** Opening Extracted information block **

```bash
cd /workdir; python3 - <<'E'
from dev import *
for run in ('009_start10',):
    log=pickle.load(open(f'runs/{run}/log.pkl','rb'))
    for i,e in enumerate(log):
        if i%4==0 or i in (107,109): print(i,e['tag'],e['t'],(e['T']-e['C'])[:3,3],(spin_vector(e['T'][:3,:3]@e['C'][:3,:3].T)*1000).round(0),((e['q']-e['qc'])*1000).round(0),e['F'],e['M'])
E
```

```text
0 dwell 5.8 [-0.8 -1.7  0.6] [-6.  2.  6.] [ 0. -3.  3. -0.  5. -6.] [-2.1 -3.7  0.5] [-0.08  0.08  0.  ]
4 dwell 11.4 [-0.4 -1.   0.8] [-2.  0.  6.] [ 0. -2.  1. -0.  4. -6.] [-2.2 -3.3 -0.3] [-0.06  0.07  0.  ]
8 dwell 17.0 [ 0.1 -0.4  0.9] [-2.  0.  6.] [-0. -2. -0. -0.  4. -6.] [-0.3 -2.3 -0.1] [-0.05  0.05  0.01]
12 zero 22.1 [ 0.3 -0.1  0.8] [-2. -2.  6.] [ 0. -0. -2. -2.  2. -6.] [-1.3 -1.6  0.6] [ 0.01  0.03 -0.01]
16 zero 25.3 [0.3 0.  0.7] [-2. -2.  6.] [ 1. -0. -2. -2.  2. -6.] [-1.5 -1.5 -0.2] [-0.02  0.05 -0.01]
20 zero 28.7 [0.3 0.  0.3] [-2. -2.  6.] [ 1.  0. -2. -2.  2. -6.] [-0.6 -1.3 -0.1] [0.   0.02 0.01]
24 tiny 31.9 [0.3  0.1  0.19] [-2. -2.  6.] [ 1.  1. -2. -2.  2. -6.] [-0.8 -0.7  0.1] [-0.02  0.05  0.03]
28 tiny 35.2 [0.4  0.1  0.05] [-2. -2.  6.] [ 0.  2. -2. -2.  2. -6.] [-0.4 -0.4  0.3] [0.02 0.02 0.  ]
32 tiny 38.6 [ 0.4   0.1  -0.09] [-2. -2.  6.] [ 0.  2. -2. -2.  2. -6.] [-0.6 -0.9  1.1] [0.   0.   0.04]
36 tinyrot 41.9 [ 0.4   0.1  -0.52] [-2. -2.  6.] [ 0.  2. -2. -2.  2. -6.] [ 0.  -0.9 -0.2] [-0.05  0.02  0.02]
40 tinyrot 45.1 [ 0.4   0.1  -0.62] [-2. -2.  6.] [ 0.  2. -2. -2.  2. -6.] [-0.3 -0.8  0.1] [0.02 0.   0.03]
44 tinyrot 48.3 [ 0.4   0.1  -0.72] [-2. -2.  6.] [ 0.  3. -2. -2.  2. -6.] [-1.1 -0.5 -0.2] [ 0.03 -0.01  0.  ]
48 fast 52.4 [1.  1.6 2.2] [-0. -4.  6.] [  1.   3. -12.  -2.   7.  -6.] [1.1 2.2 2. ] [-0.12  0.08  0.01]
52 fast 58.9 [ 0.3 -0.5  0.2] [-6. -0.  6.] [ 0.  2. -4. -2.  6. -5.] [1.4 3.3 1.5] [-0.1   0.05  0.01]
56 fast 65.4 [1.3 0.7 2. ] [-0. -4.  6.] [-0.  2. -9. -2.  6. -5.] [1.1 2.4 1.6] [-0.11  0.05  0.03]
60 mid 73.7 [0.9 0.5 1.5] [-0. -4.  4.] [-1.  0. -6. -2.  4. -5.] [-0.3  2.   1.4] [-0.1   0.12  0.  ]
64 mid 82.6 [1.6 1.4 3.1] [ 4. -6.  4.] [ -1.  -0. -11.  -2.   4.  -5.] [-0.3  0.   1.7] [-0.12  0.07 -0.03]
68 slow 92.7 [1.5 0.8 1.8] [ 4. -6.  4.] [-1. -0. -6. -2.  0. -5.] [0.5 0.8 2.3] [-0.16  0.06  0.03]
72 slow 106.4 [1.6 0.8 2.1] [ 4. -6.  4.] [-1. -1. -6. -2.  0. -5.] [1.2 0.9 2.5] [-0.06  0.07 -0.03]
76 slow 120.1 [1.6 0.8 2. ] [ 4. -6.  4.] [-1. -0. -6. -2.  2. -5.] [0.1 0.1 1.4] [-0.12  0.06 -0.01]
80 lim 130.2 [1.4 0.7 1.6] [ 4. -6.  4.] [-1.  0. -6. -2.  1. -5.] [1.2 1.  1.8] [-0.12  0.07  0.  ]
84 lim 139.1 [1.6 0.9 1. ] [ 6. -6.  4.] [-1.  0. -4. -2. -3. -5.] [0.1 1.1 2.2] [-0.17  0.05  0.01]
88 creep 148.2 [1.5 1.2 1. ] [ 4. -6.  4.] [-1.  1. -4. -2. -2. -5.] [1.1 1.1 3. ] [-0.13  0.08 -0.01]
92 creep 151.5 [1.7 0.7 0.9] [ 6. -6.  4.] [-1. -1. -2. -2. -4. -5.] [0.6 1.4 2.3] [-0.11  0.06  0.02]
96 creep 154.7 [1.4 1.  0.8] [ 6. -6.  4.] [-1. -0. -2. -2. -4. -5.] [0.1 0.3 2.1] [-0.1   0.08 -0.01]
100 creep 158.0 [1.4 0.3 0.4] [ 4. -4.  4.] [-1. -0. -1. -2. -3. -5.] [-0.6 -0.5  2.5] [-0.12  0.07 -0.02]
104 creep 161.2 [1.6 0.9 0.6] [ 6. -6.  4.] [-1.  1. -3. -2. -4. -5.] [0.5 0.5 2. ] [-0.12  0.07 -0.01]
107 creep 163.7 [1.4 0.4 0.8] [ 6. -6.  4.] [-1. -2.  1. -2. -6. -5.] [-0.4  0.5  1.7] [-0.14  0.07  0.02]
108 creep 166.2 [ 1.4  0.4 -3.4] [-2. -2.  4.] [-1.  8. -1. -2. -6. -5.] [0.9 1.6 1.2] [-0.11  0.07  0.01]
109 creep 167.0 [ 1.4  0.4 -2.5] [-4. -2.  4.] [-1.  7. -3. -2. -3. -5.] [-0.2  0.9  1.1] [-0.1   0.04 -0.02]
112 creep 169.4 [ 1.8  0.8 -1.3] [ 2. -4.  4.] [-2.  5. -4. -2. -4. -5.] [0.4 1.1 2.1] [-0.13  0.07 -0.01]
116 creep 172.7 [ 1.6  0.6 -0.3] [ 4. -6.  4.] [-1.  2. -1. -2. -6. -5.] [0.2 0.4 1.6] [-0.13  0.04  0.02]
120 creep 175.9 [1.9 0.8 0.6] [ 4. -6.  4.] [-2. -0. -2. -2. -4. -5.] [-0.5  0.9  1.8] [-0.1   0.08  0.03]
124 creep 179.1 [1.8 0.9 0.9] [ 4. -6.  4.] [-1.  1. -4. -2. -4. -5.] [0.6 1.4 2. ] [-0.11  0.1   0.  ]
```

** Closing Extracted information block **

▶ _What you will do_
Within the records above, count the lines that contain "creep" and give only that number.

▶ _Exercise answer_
12